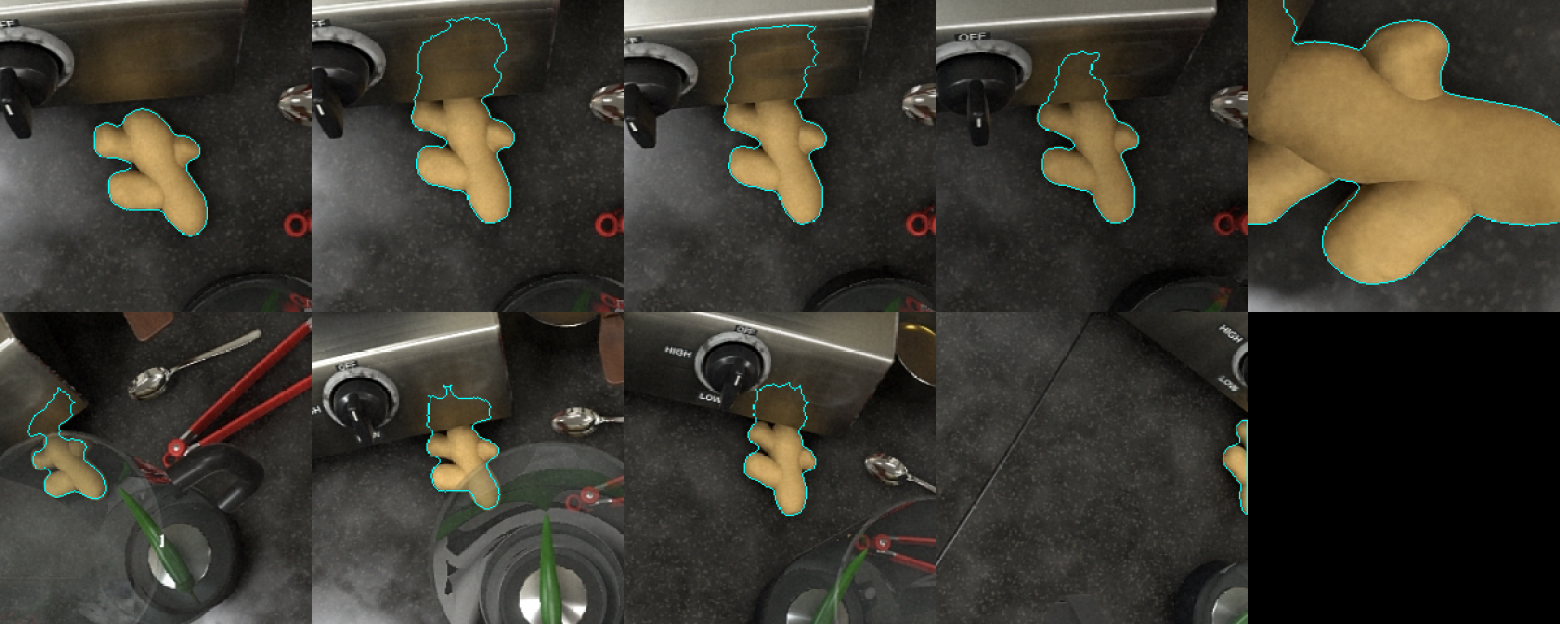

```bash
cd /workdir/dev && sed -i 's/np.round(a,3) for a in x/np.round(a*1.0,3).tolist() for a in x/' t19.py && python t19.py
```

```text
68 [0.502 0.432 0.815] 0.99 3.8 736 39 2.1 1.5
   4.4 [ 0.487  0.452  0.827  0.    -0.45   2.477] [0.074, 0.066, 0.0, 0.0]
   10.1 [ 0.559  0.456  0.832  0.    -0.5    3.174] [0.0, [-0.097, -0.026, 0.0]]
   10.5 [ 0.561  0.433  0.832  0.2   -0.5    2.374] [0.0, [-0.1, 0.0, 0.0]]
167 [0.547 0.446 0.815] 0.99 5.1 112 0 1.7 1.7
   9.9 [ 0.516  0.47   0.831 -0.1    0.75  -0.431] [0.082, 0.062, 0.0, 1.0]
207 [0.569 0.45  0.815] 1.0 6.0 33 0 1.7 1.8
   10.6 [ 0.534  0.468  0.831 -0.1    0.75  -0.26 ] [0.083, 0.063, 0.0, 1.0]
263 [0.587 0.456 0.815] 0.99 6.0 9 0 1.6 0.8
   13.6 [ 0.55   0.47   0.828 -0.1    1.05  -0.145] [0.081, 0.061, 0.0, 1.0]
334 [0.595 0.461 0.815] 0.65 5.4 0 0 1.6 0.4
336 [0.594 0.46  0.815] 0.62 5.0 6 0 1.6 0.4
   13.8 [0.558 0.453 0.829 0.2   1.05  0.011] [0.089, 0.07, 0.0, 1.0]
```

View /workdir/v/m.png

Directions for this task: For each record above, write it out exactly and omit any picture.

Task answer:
```bash
cd /workdir/dev && sed -i 's/np.round(a,3) for a in x/np.round(a*1.0,3).tolist() for a in x/' t19.py && python t19.py
```

```text
68 [0.502 0.432 0.815] 0.99 3.8 736 39 2.1 1.5
   4.4 [ 0.487  0.452  0.827  0.    -0.45   2.477] [0.074, 0.066, 0.0, 0.0]
   10.1 [ 0.559  0.456  0.832  0.    -0.5    3.174] [0.0, [-0.097, -0.026, 0.0]]
   10.5 [ 0.561  0.433  0.832  0.2   -0.5    2.374] [0.0, [-0.1, 0.0, 0.0]]
167 [0.547 0.446 0.815] 0.99 5.1 112 0 1.7 1.7
   9.9 [ 0.516  0.47   0.831 -0.1    0.75  -0.431] [0.082, 0.062, 0.0, 1.0]
207 [0.569 0.45  0.815] 1.0 6.0 33 0 1.7 1.8
   10.6 [ 0.534  0.468  0.831 -0.1    0.75  -0.26 ] [0.083, 0.063, 0.0, 1.0]
263 [0.587 0.456 0.815] 0.99 6.0 9 0 1.6 0.8
   13.6 [ 0.55   0.47   0.828 -0.1    1.05  -0.145] [0.081, 0.061, 0.0, 1.0]
334 [0.595 0.461 0.815] 0.65 5.4 0 0 1.6 0.4
336 [0.594 0.46  0.815] 0.62 5.0 6 0 1.6 0.4
   13.8 [0.558 0.453 0.829 0.2   1.05  0.011] [0.089, 0.07, 0.0, 1.0]
```

View /workdir/v/m.png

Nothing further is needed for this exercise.